By 1935 Wicker had expanded the scope of her program from telling about fictional characters and historical characters to include stories about childhood activities of living celebrities. As she did so she realized that most people who achieved success as adults had been encouraged by their parents when they were children. Material for those segments came from her interviews with the celebrities. Some, like Mary Pickford and George Gershwin cooperated readily. (Gershwin also provided some of his unpublished music for her to use on the show.) Leopold Stokowski refused to provide any information about his life before he became well-known, and an agent for one potential subject asked for $5,000 to feature her.

The Singing Lady was radio's top-rated children's program from 1931 to 1936. In August 1935 Kellogg's president noted that one indication of the size of the audience was that "we have received as many as 100,000 box tops in a single week".

In June 1936 origination of the program was moved from Chicago to Radio City studios in New York.

== Ireene Wicker's Music Plays ==
On December 11, 1938, Ireene Wicker's Music Plays debuted on NBC; it ended on May 7, 1939. The format was similar to that of Let's Pretend, with the programs differing primarily in how they used music. On Let's Pretend, music was incidental, but on Music Plays, "the musical contributions are essential furnishings to each half hour and consume a large proportion of the air time". In contrast to The Singing Lady, in which Wicker was the sole speaker with instrumental accompaniment, Music Plays had professional actors, an orchestra, and a children's chorus. Wicker was still the main performer, however, playing leading roles and singing solos. Performers who were heard on the show included Agnes Moorehead, Junius Matthews, and Florence Malone.

==Promotions==
In June 1932 sending in the top from a box of Kellogg's Corn Flakes brought a listener a Kellogg Treasure Chest. The chest contained "the story of the Treasure Hunt, details of the Kellogg Game Book, and trial packages of Kellogg's Corn Flakes, Pep, Rice Krispies and All-Bran".

In November 1935 Kellogg's offered cash prizes totalling $9,000 for letters providing "new ideas for new story material" for The Singing Lady. A full-page advertisement in Radio Stars magazine contained a letter from Wicker saying, "Please write me a letter telling the kind of stories you think children like best. Or give a brief suggestion for new story ideas — the kind your children — or children you know — enjoy most." The page included a list of specific prizes, ranging from $1,000 for the best letter to $5 each for 1,000 letters at the low end of the scale.

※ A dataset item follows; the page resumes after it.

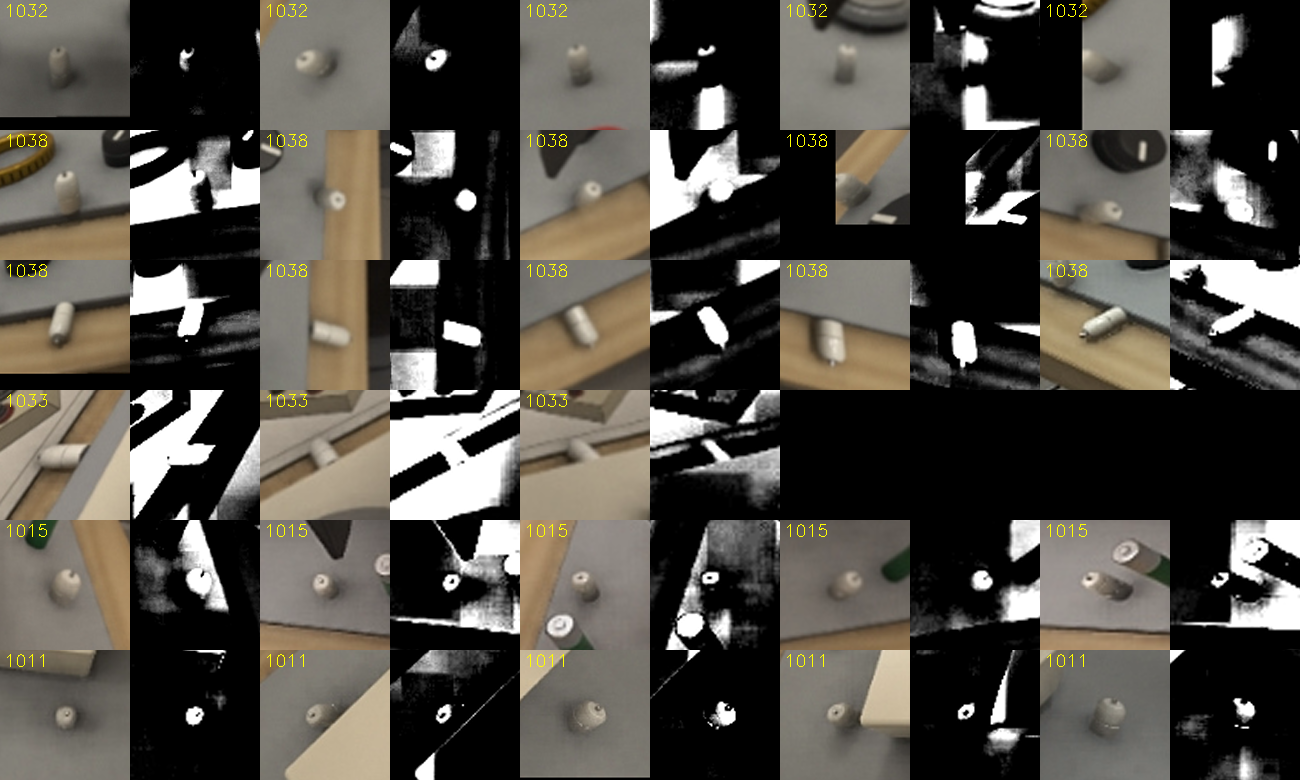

One promotion offered a copy of Wicker's song book to each person who sent in box tops from Kellogg's packages. At one point approximately 14,000 submissions arrived per day, requiring 38 people to process the requests. An article in the trade publication Heinl Radio Business Letter said that indicated "nearly 100,000 sales of Kellogg products every week".

==Popularity==
During the program's tenure, Wicker's personal appearances in department stores sometimes "actually jammed the stores with mothers and children". When it was transmitted to Europe via short wave broadcasts, its popularity there almost matched what it had in the United States.

==Critical response==
An article in the December 1934 issue of Radio Stars described The Singing Lady as "soothing, entertaining and minus blood curdling tales." and called it "the kindergarten of the air and a broadcast that any mother can trust. The article added that the program "has raised children's programs to a high level".

The program was the only children's show recommended by the National Organization of Parent-Teachers Association. The Michigan Child Study Association designated it as the finest radio program for children, and it was the only children's show to receive the Distinguished Service to Radio medal from Radio Stars.